Der Kläger wollte die Fahrerlaubnis der Klasse A für Motorräder erwerben. Er meldete sich daher bei der Fahrschule des beklagten Fahrlehrers an. Bei einer der ersten Fahrstunden auf einer Maschine mit 25 kW Leistung hatte der Fahrschüler beim Anfahren zu viel Gas gegeben und die Kupplung zu schnell kommen gelassen, woraufhin die Fahrstunde abgebrochen wurde. Am 1.6.2010 fand der Fahrunterricht mit einem Motorrad mit 53 kW statt.

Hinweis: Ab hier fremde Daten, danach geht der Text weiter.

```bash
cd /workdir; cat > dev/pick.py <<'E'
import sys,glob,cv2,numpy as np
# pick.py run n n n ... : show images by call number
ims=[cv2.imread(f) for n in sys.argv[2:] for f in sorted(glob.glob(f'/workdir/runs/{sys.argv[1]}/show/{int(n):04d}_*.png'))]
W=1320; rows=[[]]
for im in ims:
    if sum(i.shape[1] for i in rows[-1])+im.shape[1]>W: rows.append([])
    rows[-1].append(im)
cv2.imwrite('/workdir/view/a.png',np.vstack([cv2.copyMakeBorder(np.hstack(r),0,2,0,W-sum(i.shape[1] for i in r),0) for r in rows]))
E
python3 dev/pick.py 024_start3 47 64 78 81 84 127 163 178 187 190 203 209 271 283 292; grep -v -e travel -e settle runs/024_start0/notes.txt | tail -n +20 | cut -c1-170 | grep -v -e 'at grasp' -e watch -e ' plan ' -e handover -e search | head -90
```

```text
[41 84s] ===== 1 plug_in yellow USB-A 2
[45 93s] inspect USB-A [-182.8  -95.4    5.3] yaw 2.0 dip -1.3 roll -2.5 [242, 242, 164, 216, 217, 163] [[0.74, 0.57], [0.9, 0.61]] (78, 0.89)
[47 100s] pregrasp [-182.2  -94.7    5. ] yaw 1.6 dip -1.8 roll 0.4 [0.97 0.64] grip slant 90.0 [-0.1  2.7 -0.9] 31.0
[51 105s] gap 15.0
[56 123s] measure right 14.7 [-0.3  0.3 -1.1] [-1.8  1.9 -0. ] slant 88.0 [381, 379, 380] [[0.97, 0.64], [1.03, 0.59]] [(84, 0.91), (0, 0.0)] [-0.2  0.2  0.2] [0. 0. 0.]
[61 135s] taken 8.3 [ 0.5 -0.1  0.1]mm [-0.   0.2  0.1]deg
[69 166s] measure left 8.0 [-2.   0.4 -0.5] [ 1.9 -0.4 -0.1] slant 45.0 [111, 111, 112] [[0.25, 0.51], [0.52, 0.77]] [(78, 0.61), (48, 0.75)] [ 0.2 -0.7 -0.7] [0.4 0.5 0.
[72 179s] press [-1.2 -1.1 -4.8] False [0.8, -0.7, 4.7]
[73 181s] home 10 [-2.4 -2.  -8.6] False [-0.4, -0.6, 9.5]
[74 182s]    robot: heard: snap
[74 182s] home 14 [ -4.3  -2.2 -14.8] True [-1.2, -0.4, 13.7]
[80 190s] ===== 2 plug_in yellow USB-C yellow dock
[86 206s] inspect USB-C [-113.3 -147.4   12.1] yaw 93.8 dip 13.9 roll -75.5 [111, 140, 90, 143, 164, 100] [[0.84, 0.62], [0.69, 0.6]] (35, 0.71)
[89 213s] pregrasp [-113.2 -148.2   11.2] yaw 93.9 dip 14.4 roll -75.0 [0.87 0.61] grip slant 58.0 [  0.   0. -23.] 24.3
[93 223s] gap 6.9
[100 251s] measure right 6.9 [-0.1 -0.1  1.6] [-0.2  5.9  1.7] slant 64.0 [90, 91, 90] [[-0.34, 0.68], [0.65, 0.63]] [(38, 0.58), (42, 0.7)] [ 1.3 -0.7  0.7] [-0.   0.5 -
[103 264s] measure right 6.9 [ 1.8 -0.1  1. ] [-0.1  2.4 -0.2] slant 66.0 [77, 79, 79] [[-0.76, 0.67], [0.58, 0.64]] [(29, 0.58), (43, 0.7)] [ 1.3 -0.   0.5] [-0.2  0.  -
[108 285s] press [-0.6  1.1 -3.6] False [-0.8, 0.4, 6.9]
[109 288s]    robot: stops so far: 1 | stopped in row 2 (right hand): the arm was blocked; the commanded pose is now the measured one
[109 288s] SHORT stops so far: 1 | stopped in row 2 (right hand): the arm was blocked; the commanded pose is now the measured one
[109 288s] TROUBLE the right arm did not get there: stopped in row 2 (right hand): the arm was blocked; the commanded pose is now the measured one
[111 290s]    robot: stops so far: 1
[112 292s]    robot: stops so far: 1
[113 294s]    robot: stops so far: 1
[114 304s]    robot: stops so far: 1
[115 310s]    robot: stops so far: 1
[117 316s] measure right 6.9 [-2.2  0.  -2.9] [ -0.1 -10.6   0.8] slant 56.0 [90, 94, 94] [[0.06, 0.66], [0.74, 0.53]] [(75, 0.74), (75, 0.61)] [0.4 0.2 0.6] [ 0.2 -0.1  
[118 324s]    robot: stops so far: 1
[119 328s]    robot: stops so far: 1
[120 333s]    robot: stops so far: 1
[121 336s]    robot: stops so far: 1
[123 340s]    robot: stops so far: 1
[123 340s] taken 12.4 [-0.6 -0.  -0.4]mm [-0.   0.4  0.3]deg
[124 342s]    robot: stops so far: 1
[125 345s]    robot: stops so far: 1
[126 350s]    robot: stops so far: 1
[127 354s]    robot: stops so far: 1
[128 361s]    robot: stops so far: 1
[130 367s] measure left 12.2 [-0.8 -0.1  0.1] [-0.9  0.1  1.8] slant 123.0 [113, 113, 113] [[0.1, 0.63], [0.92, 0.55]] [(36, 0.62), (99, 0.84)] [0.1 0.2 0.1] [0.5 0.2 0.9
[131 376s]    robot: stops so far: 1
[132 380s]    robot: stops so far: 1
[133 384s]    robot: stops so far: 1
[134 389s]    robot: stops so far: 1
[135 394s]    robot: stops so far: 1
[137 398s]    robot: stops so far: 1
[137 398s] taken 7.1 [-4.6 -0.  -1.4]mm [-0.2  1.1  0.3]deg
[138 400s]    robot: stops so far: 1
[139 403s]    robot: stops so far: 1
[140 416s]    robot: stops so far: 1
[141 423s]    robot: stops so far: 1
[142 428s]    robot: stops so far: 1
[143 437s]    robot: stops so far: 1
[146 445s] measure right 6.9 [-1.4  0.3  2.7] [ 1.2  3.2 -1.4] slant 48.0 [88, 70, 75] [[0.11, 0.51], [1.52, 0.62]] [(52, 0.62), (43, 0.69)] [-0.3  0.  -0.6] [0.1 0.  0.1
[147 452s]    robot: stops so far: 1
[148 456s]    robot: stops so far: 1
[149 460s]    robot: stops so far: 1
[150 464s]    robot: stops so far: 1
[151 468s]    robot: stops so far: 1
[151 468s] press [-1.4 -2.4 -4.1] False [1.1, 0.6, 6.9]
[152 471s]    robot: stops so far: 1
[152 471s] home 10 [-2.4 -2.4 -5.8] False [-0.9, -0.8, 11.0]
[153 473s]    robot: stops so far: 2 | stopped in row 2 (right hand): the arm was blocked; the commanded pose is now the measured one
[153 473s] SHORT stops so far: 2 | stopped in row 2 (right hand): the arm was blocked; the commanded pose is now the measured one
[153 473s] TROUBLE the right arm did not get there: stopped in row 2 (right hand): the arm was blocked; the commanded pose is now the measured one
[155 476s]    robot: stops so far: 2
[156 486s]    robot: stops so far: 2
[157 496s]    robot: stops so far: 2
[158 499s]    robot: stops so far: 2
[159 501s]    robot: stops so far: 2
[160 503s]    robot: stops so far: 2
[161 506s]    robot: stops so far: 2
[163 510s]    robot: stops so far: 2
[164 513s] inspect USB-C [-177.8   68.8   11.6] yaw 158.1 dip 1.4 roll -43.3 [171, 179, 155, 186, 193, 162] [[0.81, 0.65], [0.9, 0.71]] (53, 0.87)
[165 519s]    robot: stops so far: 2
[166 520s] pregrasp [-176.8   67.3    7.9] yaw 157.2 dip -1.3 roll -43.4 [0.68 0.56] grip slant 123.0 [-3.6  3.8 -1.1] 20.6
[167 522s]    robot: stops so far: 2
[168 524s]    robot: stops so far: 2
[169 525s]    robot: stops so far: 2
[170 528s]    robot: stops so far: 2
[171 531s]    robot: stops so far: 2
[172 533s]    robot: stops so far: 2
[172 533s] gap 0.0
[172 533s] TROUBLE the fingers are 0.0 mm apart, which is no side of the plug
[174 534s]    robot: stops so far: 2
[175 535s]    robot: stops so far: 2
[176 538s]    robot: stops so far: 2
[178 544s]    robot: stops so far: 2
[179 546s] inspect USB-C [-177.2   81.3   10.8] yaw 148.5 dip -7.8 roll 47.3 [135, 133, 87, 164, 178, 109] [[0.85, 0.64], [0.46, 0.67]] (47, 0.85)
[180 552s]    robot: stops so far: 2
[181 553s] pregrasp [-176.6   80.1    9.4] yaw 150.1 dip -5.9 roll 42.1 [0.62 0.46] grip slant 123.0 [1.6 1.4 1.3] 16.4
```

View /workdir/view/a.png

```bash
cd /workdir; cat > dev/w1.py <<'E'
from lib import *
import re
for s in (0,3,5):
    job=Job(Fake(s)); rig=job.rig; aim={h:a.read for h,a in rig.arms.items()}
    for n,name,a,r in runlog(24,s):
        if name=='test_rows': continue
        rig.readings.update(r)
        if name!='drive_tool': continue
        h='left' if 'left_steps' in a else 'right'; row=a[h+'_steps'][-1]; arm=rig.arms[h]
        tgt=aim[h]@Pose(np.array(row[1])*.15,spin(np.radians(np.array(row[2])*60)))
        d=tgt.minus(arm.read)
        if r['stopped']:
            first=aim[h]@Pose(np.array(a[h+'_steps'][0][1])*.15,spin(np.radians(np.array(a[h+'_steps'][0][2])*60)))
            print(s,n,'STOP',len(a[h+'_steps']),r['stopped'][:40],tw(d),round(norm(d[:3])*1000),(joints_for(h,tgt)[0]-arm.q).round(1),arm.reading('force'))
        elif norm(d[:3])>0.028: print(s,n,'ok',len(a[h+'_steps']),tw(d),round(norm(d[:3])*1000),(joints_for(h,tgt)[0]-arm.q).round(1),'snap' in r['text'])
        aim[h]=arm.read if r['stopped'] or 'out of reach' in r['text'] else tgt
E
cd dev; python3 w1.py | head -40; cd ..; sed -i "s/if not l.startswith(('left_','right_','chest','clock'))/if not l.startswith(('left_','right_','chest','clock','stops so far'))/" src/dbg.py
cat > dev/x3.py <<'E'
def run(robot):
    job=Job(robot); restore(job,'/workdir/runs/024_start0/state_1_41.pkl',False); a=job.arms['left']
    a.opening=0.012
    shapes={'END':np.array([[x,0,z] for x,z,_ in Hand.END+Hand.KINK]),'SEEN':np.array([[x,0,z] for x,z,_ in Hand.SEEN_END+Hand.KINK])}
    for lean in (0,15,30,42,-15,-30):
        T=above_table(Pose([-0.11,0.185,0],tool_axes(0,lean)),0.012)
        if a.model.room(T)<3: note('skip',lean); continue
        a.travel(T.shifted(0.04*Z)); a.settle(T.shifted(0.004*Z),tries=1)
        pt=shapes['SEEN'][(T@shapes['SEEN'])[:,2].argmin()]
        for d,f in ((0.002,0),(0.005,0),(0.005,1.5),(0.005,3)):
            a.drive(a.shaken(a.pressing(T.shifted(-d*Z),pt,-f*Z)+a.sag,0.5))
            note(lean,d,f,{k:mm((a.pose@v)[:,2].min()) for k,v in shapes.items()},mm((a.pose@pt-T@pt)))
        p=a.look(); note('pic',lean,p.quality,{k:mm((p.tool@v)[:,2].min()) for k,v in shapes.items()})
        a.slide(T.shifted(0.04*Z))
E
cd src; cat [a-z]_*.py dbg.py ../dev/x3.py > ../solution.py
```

Nach problemlosen Anfahr- und Bremsübungen erlitt der Kläger auf einer Überlandfahrt Verletzungen, als es zu einem vergleichbaren Fahrfehler wie zuvor kam. Er verlor beim Anfahren vor einem Kreisverkehr die Kontrolle über das Motorrad, welches die Mittelinsel überfuhr und mit einem anderen Fahrzeug kollidierte. Der Fahrschüler nahm daraufhin den Fahrlehrer auf Schmerzensgeld in Anspruch. Das Landgericht verneinte eine Haftung des Fahrlehrers. Das Berufungsgericht sah das anders. Es hat eine Beweisaufnahme durchgeführt.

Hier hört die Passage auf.